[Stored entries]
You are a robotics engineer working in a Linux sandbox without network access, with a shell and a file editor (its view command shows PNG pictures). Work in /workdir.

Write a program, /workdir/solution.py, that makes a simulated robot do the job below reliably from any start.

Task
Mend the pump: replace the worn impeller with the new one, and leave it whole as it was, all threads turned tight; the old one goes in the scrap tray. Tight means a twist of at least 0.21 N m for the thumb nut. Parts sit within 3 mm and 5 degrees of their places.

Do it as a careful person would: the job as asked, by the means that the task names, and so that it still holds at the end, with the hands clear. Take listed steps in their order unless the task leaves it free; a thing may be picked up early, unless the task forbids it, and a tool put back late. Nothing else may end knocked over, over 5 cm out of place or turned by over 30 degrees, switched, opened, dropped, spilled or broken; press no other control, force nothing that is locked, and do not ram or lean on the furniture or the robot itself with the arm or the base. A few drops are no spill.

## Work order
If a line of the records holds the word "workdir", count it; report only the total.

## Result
2